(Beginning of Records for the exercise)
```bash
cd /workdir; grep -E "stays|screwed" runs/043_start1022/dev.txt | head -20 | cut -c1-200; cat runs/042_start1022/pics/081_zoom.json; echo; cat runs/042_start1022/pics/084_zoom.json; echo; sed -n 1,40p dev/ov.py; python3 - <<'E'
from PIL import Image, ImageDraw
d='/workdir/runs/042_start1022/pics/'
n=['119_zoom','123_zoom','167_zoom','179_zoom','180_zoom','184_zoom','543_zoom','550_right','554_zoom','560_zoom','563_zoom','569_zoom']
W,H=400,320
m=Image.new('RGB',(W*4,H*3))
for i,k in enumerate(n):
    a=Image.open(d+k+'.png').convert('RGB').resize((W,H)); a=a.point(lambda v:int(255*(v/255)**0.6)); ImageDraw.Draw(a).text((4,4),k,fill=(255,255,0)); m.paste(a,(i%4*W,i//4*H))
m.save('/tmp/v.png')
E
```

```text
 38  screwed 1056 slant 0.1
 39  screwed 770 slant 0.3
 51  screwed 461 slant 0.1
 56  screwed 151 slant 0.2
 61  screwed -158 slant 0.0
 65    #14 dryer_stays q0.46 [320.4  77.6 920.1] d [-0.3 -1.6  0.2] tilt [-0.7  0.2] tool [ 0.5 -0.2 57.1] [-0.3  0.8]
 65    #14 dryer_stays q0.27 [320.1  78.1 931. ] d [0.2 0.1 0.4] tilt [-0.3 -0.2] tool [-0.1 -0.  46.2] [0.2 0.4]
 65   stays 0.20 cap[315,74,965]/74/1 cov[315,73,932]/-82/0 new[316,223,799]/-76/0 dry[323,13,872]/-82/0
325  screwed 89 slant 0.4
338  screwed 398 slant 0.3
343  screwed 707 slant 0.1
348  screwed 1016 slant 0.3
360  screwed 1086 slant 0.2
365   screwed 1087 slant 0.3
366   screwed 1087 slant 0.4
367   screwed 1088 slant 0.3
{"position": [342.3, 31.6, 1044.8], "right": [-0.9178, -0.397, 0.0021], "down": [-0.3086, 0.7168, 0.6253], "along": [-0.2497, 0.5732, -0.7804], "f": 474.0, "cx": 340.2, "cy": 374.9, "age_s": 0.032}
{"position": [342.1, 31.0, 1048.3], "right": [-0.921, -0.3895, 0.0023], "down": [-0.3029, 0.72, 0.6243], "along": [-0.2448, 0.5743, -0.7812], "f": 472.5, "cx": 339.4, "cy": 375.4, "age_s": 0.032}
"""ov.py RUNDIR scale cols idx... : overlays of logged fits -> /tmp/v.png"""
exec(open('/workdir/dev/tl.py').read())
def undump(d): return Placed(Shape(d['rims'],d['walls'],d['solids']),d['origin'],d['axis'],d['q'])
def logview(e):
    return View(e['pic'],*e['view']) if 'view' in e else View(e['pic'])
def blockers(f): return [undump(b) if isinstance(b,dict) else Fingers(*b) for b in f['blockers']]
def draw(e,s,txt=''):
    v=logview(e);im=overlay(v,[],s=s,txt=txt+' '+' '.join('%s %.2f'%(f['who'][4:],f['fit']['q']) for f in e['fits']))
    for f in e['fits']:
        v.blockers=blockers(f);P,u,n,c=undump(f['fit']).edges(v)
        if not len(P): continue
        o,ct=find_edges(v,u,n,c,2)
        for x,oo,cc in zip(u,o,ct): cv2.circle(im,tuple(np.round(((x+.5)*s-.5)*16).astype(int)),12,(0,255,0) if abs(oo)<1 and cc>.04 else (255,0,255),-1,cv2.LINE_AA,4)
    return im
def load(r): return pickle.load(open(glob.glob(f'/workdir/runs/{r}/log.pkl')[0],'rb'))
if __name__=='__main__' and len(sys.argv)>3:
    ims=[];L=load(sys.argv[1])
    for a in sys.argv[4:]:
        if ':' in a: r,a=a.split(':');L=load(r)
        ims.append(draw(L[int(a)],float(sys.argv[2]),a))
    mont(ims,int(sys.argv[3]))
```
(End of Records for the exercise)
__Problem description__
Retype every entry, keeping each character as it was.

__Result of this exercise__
```bash
cd /workdir; grep -E "stays|screwed" runs/043_start1022/dev.txt | head -20 | cut -c1-200; cat runs/042_start1022/pics/081_zoom.json; echo; cat runs/042_start1022/pics/084_zoom.json; echo; sed -n 1,40p dev/ov.py; python3 - <<'E'
from PIL import Image, ImageDraw
d='/workdir/runs/042_start1022/pics/'
n=['119_zoom','123_zoom','167_zoom','179_zoom','180_zoom','184_zoom','543_zoom','550_right','554_zoom','560_zoom','563_zoom','569_zoom']
W,H=400,320
m=Image.new('RGB',(W*4,H*3))
for i,k in enumerate(n):
    a=Image.open(d+k+'.png').convert('RGB').resize((W,H)); a=a.point(lambda v:int(255*(v/255)**0.6)); ImageDraw.Draw(a).text((4,4),k,fill=(255,255,0)); m.paste(a,(i%4*W,i//4*H))
m.save('/tmp/v.png')
E
```

```text
 38  screwed 1056 slant 0.1
 39  screwed 770 slant 0.3
 51  screwed 461 slant 0.1
 56  screwed 151 slant 0.2
 61  screwed -158 slant 0.0
 65    #14 dryer_stays q0.46 [320.4  77.6 920.1] d [-0.3 -1.6  0.2] tilt [-0.7  0.2] tool [ 0.5 -0.2 57.1] [-0.3  0.8]
 65    #14 dryer_stays q0.27 [320.1  78.1 931. ] d [0.2 0.1 0.4] tilt [-0.3 -0.2] tool [-0.1 -0.  46.2] [0.2 0.4]
 65   stays 0.20 cap[315,74,965]/74/1 cov[315,73,932]/-82/0 new[316,223,799]/-76/0 dry[323,13,872]/-82/0
325  screwed 89 slant 0.4
338  screwed 398 slant 0.3
343  screwed 707 slant 0.1
348  screwed 1016 slant 0.3
360  screwed 1086 slant 0.2
365   screwed 1087 slant 0.3
366   screwed 1087 slant 0.4
367   screwed 1088 slant 0.3
{"position": [342.3, 31.6, 1044.8], "right": [-0.9178, -0.397, 0.0021], "down": [-0.3086, 0.7168, 0.6253], "along": [-0.2497, 0.5732, -0.7804], "f": 474.0, "cx": 340.2, "cy": 374.9, "age_s": 0.032}
{"position": [342.1, 31.0, 1048.3], "right": [-0.921, -0.3895, 0.0023], "down": [-0.3029, 0.72, 0.6243], "along": [-0.2448, 0.5743, -0.7812], "f": 472.5, "cx": 339.4, "cy": 375.4, "age_s": 0.032}
"""ov.py RUNDIR scale cols idx... : overlays of logged fits -> /tmp/v.png"""
exec(open('/workdir/dev/tl.py').read())
def undump(d): return Placed(Shape(d['rims'],d['walls'],d['solids']),d['origin'],d['axis'],d['q'])
def logview(e):
    return View(e['pic'],*e['view']) if 'view' in e else View(e['pic'])
def blockers(f): return [undump(b) if isinstance(b,dict) else Fingers(*b) for b in f['blockers']]
def draw(e,s,txt=''):
    v=logview(e);im=overlay(v,[],s=s,txt=txt+' '+' '.join('%s %.2f'%(f['who'][4:],f['fit']['q']) for f in e['fits']))
    for f in e['fits']:
        v.blockers=blockers(f);P,u,n,c=undump(f['fit']).edges(v)
        if not len(P): continue
        o,ct=find_edges(v,u,n,c,2)
        for x,oo,cc in zip(u,o,ct): cv2.circle(im,tuple(np.round(((x+.5)*s-.5)*16).astype(int)),12,(0,255,0) if abs(oo)<1 and cc>.04 else (255,0,255),-1,cv2.LINE_AA,4)
    return im
def load(r): return pickle.load(open(glob.glob(f'/workdir/runs/{r}/log.pkl')[0],'rb'))
if __name__=='__main__' and len(sys.argv)>3:
    ims=[];L=load(sys.argv[1])
    for a in sys.argv[4:]:
        if ':' in a: r,a=a.split(':');L=load(r)
        ims.append(draw(L[int(a)],float(sys.argv[2]),a))
    mont(ims,int(sys.argv[3]))
```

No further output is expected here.